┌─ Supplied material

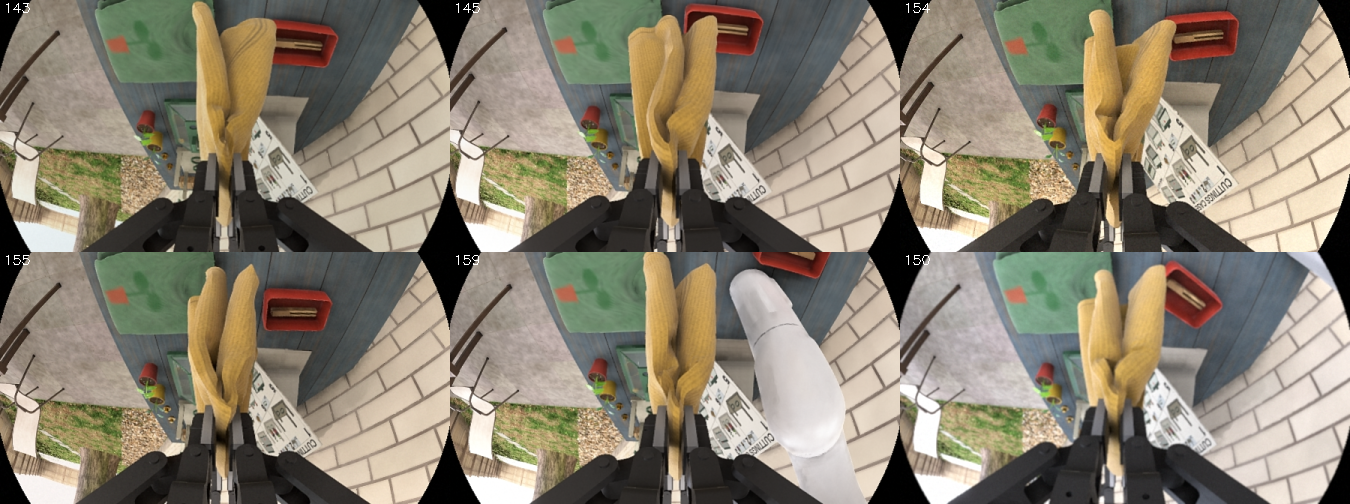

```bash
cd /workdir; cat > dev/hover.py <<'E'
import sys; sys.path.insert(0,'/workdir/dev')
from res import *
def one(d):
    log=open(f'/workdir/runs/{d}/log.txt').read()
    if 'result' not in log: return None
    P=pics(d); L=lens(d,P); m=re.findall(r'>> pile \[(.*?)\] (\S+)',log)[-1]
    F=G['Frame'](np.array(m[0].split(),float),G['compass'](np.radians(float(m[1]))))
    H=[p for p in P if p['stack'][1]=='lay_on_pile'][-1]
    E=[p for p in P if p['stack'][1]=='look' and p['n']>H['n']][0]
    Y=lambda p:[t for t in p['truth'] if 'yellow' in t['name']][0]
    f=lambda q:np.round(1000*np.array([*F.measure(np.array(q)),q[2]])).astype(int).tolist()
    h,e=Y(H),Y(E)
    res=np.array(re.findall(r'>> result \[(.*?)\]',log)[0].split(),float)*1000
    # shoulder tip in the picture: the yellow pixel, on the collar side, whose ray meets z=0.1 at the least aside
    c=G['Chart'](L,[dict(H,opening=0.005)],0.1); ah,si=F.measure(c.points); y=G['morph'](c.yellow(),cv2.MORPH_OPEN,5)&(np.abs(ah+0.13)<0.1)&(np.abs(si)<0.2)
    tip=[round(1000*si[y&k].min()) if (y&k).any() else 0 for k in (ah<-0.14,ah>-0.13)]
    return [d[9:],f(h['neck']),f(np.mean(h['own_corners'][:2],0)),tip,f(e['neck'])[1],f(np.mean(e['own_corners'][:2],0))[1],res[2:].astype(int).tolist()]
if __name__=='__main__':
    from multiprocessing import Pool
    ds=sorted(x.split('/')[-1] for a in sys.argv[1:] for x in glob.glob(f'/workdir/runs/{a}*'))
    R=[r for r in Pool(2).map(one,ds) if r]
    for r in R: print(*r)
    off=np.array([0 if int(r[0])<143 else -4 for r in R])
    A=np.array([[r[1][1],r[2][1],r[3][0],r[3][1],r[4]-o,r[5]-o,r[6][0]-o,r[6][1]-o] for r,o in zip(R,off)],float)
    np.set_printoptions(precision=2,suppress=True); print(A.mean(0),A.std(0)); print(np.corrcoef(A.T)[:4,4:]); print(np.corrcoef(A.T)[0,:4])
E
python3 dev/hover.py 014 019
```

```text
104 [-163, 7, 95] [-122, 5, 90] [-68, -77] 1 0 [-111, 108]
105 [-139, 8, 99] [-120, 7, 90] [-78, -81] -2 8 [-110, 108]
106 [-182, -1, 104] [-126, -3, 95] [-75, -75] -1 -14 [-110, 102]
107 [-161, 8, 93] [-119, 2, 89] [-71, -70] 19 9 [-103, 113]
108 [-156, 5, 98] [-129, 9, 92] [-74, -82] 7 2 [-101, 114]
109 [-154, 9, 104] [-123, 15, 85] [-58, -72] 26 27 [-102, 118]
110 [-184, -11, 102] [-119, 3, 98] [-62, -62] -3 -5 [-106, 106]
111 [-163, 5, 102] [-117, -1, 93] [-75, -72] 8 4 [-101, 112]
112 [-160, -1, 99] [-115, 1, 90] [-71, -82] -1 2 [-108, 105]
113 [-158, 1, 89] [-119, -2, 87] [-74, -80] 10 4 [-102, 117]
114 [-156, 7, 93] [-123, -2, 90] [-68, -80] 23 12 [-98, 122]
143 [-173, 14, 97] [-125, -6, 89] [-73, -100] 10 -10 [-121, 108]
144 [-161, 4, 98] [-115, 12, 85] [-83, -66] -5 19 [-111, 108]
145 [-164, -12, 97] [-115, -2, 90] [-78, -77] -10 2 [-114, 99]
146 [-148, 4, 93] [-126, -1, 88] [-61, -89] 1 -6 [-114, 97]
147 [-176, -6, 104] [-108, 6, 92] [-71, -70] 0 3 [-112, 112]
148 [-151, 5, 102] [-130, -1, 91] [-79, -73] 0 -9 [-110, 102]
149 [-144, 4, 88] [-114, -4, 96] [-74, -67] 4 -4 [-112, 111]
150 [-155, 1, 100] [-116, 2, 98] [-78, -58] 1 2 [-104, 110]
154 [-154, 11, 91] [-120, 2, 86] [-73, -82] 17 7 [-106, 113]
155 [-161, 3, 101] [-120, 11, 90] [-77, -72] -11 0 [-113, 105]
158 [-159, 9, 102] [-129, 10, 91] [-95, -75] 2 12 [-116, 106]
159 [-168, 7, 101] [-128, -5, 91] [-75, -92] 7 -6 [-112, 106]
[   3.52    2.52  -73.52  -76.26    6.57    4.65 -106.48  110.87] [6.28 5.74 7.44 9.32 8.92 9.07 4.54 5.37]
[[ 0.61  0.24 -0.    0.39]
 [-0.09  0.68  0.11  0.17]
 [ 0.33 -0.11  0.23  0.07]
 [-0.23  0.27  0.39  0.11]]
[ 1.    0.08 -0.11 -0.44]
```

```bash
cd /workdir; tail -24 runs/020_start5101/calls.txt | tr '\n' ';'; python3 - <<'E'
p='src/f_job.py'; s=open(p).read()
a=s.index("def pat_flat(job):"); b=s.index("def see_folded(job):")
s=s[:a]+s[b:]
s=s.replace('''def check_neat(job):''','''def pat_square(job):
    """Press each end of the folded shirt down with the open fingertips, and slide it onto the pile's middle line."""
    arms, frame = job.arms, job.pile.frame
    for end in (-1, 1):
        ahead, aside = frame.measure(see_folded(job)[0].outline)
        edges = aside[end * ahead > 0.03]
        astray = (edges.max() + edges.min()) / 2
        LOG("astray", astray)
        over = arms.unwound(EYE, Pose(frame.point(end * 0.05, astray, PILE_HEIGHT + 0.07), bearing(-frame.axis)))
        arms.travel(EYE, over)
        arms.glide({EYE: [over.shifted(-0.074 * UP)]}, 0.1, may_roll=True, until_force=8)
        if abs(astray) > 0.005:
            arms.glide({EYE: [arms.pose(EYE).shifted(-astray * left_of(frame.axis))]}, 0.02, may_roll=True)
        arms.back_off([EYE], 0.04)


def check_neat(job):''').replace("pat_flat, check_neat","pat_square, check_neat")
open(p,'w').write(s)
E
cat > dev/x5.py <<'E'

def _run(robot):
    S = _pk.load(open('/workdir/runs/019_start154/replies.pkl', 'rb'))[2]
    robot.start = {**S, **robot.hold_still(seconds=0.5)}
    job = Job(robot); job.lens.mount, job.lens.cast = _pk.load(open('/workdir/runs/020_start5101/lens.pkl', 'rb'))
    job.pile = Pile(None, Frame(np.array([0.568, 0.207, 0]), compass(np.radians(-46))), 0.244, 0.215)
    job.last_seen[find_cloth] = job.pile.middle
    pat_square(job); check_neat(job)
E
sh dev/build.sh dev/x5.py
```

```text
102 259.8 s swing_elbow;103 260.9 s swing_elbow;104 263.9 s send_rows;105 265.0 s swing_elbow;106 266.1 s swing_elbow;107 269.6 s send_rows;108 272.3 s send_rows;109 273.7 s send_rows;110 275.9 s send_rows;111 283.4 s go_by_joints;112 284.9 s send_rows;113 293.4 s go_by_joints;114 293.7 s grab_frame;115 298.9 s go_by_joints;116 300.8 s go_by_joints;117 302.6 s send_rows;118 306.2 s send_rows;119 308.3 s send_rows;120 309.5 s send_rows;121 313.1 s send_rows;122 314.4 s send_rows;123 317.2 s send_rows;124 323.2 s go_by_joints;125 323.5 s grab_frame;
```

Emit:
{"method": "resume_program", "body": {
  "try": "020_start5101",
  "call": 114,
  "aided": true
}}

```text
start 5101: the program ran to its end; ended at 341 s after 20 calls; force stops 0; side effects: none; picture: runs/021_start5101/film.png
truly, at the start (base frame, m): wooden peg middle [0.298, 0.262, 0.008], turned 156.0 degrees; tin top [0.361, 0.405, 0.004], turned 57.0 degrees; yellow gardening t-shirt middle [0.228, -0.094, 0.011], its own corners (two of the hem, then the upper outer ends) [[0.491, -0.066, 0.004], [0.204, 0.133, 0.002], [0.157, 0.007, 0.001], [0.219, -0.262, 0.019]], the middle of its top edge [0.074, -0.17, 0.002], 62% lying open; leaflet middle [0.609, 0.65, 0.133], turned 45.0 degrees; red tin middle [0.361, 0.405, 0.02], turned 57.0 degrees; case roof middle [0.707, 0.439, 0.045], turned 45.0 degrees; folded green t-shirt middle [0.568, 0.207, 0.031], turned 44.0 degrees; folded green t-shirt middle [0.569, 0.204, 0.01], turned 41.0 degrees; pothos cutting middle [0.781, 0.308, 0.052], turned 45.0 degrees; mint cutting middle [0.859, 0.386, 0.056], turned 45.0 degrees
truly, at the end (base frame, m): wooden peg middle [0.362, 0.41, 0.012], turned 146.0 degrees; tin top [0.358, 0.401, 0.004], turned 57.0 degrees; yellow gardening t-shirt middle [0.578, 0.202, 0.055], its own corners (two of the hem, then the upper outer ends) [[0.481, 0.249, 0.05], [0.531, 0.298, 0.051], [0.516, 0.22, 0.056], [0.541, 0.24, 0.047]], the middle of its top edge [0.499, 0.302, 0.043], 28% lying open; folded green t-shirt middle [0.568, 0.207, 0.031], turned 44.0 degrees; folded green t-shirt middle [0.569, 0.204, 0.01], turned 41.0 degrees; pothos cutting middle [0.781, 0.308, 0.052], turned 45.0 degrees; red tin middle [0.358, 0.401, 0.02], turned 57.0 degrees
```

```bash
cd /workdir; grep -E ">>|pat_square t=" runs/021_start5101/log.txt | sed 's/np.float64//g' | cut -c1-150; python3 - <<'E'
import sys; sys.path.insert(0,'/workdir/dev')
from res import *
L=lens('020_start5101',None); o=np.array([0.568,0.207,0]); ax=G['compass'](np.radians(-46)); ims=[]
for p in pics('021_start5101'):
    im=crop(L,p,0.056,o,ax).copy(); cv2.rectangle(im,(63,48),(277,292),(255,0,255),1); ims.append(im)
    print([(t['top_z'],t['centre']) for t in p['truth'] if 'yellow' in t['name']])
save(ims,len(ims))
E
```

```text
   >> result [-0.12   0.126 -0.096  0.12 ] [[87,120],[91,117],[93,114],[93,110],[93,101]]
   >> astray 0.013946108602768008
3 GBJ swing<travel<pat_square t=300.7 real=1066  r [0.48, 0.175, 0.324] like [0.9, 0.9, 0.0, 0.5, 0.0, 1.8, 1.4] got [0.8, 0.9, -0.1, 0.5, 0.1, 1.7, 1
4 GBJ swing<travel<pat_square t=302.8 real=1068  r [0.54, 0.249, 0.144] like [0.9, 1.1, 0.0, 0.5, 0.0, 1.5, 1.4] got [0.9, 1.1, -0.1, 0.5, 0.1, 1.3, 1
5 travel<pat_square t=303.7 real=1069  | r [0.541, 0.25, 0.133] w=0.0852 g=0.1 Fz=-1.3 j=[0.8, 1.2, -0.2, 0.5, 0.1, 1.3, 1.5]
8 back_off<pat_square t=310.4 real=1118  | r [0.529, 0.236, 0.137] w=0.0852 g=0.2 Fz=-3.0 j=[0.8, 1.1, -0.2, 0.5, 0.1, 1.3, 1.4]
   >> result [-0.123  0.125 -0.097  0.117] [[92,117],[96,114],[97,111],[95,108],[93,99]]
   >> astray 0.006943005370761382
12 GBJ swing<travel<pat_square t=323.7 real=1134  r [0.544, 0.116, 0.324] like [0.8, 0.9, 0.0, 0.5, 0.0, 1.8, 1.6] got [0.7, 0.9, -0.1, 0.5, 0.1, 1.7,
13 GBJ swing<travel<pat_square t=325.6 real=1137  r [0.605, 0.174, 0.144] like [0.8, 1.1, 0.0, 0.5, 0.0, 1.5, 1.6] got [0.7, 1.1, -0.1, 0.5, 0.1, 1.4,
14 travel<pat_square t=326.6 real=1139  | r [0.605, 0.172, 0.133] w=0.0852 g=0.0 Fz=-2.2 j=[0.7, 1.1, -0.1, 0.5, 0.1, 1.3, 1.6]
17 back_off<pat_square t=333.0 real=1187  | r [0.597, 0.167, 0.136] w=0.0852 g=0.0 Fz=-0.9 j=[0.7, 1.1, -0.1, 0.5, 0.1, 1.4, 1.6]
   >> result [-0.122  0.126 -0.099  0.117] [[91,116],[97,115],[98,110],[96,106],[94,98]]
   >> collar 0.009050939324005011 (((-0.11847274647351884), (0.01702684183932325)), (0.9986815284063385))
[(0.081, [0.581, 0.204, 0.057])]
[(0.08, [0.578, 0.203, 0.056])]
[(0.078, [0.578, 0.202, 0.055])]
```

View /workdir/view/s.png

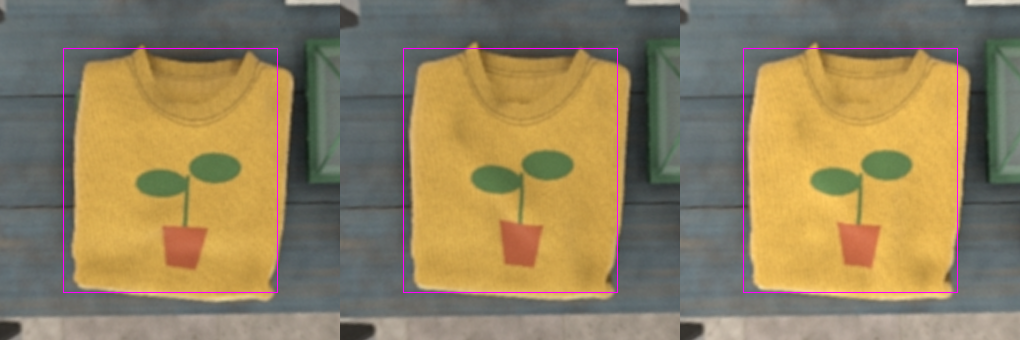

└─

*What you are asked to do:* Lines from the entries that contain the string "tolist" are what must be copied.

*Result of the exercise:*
    f=lambda q:np.round(1000*np.array([*F.measure(np.array(q)),q[2]])).astype(int).tolist()
    return [d[9:],f(h['neck']),f(np.mean(h['own_corners'][:2],0)),tip,f(e['neck'])[1],f(np.mean(e['own_corners'][:2],0))[1],res[2:].astype(int).tolist()]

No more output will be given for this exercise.